Methods: This was an open-label, single-arm, Phase 2 trial of ECU in pediatric patients (pts) with aHUS. Inclusion criteria included platelet count less than the lower limit of normal (LLN) at screening and at baseline (BL), lactate dehydrogenase (LDH) ≥1.5 times the upper limit of normal (ULN) at the start of the current manifestation, and elevated serum creatinine (SCr) at screening. An identified complement abnormality was not required. Pts with STEC-HUS (Shiga toxin + E. coli) or severe ADAMTS13 deficiency (<5%) were excluded. The primary endpoint was the proportion of pts who achieved complete TMA response, defined as hematologic normalization (platelet count ≥150x109/L; LDH ≤ULN), and improvement of renal function (≥25% decrease in SCr from BL, confirmed by ≥2 consecutive measurements obtained ≥4 weeks apart). Dosing was based on weight cohorts, and the regimen was designed with investigators and regulatory agencies to ensure that ≥95% of pts had complete and sustained terminal complement inhibition (defined as >80% inhibition in a hemolytic assay), including in times of increased complement activity (eg, infection or surgery).

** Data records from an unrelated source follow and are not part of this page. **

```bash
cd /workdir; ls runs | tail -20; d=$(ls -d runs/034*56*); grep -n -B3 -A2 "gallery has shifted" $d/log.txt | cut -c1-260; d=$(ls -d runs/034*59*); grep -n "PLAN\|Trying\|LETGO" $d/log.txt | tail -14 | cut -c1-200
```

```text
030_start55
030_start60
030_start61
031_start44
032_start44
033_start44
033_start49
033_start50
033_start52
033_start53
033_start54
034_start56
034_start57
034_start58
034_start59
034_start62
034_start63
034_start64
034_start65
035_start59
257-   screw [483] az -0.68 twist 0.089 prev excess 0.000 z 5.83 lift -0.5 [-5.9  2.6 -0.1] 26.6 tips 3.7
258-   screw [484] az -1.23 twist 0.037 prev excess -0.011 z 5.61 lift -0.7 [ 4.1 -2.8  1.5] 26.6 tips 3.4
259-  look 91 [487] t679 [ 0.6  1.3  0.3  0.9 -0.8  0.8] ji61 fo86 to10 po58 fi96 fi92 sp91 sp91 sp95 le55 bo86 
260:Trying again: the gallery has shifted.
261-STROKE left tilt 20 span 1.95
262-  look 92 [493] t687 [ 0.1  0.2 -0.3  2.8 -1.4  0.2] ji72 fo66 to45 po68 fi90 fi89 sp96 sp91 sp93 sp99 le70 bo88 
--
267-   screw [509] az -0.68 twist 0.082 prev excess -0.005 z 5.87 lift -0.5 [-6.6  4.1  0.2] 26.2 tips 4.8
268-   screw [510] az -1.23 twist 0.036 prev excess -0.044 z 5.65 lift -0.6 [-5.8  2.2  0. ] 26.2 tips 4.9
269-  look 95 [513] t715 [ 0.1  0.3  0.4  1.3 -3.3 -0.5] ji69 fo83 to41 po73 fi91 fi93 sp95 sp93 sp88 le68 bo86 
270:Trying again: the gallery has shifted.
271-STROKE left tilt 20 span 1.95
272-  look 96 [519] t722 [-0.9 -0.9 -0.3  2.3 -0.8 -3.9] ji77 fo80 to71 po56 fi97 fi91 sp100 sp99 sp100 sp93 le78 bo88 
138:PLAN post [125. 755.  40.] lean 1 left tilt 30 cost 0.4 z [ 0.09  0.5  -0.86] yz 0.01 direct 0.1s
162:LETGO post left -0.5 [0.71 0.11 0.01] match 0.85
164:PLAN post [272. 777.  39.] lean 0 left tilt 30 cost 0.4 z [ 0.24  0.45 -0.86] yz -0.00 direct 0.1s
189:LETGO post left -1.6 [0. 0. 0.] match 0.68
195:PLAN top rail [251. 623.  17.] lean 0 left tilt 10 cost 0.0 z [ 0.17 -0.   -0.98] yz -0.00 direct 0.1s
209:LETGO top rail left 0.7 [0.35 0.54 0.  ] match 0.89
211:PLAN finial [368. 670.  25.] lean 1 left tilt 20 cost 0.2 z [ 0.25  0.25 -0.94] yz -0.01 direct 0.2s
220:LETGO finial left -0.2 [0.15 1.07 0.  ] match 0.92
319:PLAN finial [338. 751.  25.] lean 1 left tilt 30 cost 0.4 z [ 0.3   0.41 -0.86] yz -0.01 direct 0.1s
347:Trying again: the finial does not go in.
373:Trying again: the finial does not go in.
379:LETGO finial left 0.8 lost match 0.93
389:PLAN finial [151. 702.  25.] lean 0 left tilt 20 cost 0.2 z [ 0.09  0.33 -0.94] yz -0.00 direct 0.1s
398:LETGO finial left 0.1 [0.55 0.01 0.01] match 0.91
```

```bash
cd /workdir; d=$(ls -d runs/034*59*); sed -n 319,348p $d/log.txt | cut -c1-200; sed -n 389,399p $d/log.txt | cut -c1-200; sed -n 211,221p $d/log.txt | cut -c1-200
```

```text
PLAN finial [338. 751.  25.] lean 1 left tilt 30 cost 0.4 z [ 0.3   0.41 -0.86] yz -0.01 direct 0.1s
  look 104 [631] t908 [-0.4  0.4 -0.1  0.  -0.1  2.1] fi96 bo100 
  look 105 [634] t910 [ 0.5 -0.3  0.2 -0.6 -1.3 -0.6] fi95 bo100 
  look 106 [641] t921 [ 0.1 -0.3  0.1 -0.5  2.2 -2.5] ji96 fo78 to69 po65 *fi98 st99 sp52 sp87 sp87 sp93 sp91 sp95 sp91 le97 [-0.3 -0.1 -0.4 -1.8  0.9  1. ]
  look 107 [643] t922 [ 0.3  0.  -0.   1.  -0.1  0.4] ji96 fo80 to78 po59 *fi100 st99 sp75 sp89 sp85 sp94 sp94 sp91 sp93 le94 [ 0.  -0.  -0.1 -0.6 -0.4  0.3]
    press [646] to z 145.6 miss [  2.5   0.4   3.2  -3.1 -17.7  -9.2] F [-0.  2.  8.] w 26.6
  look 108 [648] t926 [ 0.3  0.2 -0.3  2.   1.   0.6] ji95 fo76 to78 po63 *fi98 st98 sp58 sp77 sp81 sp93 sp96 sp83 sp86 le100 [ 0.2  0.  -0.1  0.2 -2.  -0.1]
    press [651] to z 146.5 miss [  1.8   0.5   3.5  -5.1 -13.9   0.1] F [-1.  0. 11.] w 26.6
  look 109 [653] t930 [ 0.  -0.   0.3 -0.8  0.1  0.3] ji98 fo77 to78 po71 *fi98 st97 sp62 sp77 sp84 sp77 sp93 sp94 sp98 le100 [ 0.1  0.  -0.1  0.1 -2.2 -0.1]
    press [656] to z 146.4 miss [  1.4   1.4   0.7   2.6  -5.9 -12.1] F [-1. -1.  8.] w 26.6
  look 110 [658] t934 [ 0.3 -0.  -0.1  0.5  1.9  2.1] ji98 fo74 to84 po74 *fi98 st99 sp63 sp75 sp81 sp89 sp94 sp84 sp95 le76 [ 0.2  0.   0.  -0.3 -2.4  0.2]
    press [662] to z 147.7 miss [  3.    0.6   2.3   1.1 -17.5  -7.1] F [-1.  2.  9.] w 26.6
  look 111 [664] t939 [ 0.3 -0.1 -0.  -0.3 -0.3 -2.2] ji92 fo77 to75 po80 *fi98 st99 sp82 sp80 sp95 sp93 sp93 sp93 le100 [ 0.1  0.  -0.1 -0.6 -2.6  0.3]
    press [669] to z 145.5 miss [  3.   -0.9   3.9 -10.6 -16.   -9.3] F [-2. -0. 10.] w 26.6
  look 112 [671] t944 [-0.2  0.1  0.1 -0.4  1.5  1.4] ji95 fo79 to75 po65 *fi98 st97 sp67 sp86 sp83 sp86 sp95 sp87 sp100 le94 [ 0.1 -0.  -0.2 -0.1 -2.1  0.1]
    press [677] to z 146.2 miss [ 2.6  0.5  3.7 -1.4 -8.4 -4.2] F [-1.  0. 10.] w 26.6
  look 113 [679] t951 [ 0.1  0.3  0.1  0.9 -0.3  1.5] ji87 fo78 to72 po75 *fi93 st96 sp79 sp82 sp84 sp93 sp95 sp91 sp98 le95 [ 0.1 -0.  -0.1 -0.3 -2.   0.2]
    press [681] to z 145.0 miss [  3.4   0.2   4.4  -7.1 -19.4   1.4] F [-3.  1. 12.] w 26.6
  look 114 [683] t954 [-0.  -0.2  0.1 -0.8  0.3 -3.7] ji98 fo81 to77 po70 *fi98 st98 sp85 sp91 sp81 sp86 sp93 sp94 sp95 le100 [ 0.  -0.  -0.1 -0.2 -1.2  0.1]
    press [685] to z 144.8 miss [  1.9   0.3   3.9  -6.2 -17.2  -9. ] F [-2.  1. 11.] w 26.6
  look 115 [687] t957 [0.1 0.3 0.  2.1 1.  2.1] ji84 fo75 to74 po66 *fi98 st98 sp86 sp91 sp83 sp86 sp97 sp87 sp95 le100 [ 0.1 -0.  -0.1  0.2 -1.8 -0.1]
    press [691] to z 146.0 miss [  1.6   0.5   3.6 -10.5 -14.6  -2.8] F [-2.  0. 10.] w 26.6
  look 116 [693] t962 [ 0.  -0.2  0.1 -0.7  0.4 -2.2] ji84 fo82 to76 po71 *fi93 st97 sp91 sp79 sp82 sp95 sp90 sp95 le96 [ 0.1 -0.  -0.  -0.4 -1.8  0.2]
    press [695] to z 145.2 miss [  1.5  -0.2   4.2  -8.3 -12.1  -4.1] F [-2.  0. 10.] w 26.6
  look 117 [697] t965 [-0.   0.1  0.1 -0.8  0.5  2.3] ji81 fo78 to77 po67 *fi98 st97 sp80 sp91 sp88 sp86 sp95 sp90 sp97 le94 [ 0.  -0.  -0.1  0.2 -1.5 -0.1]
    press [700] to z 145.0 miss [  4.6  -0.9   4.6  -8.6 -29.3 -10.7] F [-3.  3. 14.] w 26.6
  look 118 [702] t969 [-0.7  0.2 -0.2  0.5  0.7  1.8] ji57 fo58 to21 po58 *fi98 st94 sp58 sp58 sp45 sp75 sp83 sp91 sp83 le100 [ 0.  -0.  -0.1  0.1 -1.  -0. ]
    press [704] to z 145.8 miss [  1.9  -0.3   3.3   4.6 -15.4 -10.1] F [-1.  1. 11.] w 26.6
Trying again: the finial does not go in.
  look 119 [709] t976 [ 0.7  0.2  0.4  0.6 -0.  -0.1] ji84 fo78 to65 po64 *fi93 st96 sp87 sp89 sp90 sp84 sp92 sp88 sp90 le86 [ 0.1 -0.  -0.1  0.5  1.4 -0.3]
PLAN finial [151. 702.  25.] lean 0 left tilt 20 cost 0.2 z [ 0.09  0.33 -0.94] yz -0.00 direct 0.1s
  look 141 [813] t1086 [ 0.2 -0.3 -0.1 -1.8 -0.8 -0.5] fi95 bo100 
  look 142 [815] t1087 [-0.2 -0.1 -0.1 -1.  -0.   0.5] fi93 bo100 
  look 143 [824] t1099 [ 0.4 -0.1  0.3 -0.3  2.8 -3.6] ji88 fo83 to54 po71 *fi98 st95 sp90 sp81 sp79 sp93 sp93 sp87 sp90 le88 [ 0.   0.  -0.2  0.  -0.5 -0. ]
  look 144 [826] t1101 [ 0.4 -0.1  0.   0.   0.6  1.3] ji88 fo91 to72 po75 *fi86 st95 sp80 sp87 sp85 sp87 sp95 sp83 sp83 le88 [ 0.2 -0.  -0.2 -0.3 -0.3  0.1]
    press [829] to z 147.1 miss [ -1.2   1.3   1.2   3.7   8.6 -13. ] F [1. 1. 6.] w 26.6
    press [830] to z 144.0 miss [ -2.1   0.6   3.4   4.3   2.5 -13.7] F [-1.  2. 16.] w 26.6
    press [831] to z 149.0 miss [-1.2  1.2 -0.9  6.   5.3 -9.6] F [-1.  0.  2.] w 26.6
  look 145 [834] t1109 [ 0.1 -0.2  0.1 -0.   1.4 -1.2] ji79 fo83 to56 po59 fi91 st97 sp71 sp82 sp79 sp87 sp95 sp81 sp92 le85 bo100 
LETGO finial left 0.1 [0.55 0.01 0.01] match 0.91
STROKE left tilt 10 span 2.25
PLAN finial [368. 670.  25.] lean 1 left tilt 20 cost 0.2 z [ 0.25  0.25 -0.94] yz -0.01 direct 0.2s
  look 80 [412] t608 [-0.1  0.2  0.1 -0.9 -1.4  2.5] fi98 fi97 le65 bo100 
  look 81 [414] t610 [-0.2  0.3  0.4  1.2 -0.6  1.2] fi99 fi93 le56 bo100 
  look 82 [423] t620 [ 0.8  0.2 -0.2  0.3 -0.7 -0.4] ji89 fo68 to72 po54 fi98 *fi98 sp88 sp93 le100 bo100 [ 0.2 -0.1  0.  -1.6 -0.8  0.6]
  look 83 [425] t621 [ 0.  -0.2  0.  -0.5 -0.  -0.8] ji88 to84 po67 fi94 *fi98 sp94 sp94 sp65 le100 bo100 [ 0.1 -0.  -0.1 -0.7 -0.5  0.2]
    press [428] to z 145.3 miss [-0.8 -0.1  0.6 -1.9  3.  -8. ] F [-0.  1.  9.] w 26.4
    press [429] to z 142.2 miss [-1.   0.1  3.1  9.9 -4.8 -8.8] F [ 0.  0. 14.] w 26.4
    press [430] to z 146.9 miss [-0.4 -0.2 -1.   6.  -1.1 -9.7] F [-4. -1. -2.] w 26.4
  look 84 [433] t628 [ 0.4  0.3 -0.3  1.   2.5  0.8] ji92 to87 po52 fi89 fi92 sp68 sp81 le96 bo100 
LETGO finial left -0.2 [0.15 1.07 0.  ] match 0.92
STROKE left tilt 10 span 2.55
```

Results: 22 pts (aged 1 month to 17 years) were enrolled and 19 completed 26 weeks of treatment. The median time from the current manifestation to enrollment was 0.20 months (range, 0.03–4.26). At the 1-year update, the mean (SD) treatment duration was 12.5 (6.38) months, with a median (range) of 12.6 (0.0–24.5) months. At week 26, 14 pts (64%) achieved the primary endpoint of complete TMA response (Table), and that number increased to 15 (68%) at 1 year. Platelet levels (Fig 1) and estimated glomerular filtration rate (eGFR) (Fig 2) increased significantly from BL through the 26-week study period, and those gains were maintained or further improved at 1 year. Nine of 11 pts (82%) on dialysis at BL discontinued dialysis, and all remained dialysis-free at 1 year. 11 pts not on dialysis at BL also remained dialysis-free at 1 year. Quality of life significantly improved. ECU was well tolerated and there were no meningococcal infections or deaths.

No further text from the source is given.